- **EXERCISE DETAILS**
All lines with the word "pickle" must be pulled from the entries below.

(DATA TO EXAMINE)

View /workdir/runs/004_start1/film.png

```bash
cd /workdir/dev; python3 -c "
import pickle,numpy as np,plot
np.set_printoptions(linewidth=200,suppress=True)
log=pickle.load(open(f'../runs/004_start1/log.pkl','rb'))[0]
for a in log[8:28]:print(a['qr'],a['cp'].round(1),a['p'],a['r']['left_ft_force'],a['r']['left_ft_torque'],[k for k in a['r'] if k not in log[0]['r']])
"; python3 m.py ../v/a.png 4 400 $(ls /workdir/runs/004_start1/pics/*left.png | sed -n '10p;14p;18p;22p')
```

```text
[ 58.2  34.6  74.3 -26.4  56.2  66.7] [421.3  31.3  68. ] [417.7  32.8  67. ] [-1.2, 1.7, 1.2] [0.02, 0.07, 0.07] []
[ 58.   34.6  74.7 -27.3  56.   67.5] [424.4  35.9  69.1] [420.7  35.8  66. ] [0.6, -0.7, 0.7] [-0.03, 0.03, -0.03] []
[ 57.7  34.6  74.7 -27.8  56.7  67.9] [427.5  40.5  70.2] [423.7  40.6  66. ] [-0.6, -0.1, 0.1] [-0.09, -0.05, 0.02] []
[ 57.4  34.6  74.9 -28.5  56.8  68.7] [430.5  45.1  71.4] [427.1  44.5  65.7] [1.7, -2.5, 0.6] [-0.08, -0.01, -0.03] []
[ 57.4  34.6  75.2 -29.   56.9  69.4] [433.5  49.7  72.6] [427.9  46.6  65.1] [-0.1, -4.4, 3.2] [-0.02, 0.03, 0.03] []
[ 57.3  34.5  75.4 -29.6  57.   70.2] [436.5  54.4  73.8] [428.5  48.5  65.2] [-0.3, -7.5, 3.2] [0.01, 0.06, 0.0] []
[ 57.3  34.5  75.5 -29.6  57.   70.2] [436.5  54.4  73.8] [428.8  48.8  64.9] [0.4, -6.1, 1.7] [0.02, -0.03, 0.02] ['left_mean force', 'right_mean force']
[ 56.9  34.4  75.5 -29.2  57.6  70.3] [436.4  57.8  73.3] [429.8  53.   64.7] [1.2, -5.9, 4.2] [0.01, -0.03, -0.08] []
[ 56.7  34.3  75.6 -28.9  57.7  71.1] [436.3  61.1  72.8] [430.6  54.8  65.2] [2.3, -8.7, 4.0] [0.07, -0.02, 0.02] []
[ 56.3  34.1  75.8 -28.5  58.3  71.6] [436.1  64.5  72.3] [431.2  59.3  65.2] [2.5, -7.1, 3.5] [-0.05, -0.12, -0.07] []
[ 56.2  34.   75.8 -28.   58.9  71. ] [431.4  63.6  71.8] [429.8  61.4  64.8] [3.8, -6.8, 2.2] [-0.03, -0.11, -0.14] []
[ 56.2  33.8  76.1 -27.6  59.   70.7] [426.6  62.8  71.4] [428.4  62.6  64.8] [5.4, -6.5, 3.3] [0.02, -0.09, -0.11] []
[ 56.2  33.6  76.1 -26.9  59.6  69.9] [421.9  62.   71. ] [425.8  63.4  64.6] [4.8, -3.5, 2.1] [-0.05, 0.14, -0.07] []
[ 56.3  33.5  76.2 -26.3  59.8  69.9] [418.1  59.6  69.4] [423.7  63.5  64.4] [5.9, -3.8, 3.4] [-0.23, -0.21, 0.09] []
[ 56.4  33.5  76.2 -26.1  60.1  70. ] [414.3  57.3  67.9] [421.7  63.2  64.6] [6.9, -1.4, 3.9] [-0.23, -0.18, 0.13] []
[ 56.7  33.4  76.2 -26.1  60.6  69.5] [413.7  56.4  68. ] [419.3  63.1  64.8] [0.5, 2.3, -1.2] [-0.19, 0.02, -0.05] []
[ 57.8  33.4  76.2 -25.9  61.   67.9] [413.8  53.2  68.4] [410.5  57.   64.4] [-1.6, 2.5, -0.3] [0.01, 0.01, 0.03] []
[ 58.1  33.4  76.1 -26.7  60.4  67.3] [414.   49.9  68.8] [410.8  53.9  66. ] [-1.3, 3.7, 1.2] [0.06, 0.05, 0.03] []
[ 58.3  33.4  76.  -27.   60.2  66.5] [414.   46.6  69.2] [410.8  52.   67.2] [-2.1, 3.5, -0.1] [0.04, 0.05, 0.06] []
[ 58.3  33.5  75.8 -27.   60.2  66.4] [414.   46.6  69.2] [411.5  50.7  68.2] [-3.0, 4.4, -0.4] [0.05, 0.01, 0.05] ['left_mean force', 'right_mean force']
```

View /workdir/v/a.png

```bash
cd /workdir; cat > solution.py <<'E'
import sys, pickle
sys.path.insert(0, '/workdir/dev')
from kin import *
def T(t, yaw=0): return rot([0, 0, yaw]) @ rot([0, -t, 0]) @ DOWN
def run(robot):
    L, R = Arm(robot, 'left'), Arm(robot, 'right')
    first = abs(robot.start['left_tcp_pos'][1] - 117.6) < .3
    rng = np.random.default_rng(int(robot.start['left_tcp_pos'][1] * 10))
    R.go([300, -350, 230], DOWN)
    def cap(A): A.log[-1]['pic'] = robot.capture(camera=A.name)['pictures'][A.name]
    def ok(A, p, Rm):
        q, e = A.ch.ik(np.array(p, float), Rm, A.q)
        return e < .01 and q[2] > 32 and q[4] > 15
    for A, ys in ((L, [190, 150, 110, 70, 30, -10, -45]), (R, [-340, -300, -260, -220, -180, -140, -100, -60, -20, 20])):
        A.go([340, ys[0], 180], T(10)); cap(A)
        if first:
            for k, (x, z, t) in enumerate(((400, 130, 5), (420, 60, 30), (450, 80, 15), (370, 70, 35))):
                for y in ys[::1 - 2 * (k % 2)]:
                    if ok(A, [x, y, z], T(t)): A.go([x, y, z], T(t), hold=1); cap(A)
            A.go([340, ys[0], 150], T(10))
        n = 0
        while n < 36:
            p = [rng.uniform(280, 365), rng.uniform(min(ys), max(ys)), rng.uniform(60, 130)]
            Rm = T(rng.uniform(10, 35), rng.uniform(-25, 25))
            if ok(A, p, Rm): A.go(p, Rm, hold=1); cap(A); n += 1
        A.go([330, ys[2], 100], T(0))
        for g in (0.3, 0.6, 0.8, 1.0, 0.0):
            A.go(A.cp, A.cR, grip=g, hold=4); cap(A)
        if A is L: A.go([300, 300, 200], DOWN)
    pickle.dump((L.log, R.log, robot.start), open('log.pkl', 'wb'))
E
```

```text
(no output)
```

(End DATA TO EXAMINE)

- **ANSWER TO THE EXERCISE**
import pickle,numpy as np,plot
log=pickle.load(open(f'../runs/004_start1/log.pkl','rb'))[0]
import sys, pickle
    pickle.dump((L.log, R.log, robot.start), open('log.pkl', 'wb'))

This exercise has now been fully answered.